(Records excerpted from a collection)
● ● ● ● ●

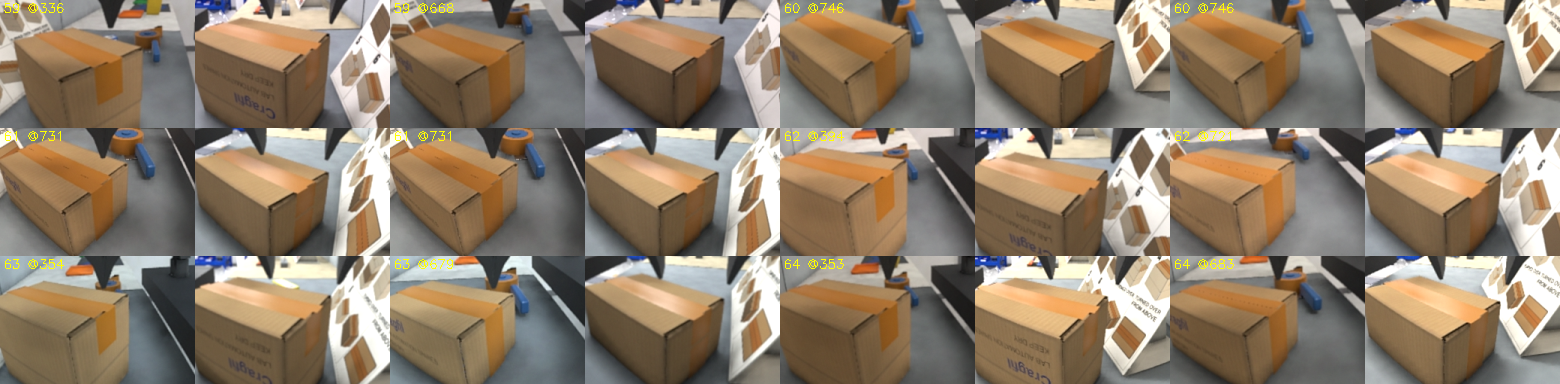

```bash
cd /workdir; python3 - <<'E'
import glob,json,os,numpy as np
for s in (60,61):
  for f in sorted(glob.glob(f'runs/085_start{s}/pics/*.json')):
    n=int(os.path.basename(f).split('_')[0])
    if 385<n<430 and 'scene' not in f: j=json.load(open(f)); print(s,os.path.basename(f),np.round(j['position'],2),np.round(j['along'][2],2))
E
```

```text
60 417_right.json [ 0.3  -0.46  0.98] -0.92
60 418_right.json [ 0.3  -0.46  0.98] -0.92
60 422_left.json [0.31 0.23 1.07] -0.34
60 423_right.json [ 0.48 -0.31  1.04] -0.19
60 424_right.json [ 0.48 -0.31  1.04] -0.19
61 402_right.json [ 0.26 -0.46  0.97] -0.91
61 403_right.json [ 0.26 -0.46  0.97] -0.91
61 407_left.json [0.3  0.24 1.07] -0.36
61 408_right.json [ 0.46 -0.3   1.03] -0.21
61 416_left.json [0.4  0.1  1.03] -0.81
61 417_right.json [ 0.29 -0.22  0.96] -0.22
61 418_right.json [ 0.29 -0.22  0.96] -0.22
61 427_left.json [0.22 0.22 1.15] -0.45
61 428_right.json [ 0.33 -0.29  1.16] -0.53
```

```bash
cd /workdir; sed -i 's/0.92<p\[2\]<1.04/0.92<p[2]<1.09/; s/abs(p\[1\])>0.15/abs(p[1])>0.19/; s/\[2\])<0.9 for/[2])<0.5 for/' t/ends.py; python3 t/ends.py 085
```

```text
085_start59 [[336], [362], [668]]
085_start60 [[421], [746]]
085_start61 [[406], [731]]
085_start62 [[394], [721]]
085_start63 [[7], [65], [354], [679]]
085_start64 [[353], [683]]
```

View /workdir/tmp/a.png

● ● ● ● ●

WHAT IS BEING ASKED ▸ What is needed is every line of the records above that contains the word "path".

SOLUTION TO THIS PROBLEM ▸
    n=int(os.path.basename(f).split('_')[0])
    if 385<n<430 and 'scene' not in f: j=json.load(open(f)); print(s,os.path.basename(f),np.round(j['position'],2),np.round(j['along'][2],2))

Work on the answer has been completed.